按键盘上方向键 ← 或 → 可快速上下翻页,按键盘上的 Enter 键可回到本书目录页,按键盘上方向键 ↑ 可回到本页顶部!
————未阅读完?加入书签已便下次继续阅读!
宫少穹也不知道到底知不知道陆尔雅话里的意思,而是反话正着听,声音里还满是得意的回道:“怎么样,不错吧,这可是我亲自挑选的,花了一斤的金子给打造的。”
果然是商人,这个也要算着。
上官北捷知道这个人从来在乎的就只有钱字,所以也没有多大的反应,倒是陆尔雅,只觉得他竟然这么一个对于钱财斤斤计较的人,连忙叫了长亭一声,道:“长亭,你把安定小宝的银子都铺拿出来给宫老板,免得他夜夜惦记着,怕我这里补还,睡不着觉。”
长亭应了一声,忍着笑意道:“少穹公子,你的银子,可是点清楚了。”
果然,宫少穹拿着那些银票看了下真伪,有将那些算是零头的银子提起来掂量了一下,才点点头道:“恩,诚信果然很好,没有让我久等了。”
上官北捷瞥了他一眼,又看了陆尔雅对他的一篇鄙夷之色,不由笑着提醒道:“少穹啊,你喜欢银子这没有个什么错,但是不是可以含蓄点。”

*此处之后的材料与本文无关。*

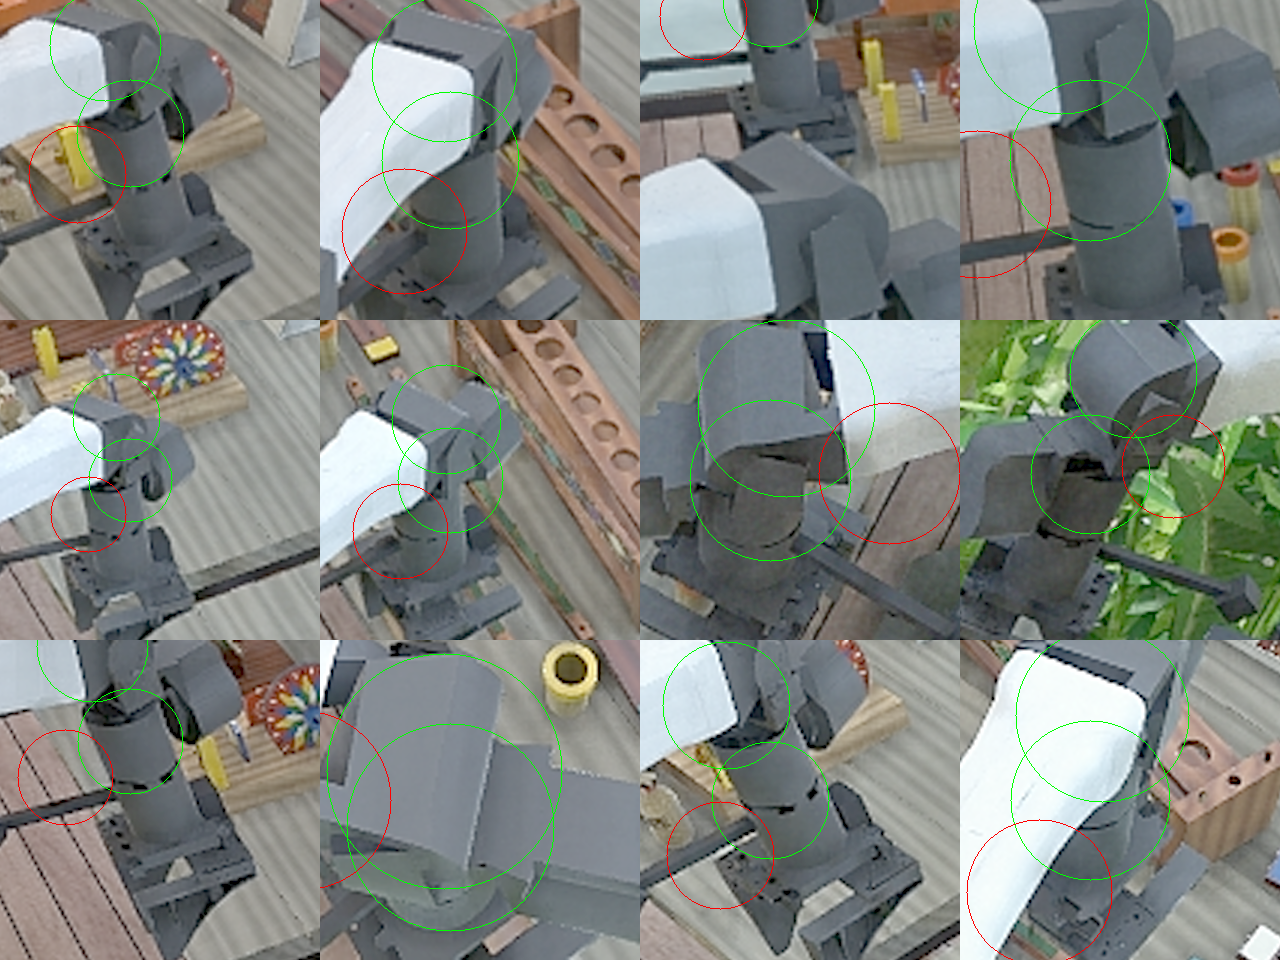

“我已经很含蓄了,不过北捷我得先在这里说一声,以后我若是成亲了,估计是没有你们这么好的运气,一生就是两个孩子,所以到时候你们给我孩子送长命锁的时候,一定不要断了称头,一定要足两啊。”宫少穹说着一面看下两个孩子身上他刚刚挂上长命锁道。
陆尔雅见此,也只道:“你放心,到时候我会把这金锁重新溶了,再打成一个金锁,给你送去。”
“呵呵,那还是罢了,你还是把两锁直接给我吧,免得到时候从新溶的时候,断了斤两。”宫少穹说道,一面又问道:“你们今天特意带着孩子来找我,不是当真为了这俩金锁奔来的吧?”
陆尔雅已经不想在跟他讨论这个破金锁的事情了,只道:“是有事情,夕照楼的彩色菜色已经半年多没有添加新的菜色了,我看我现在还算是得空,所以找你说说着具体的事宜。”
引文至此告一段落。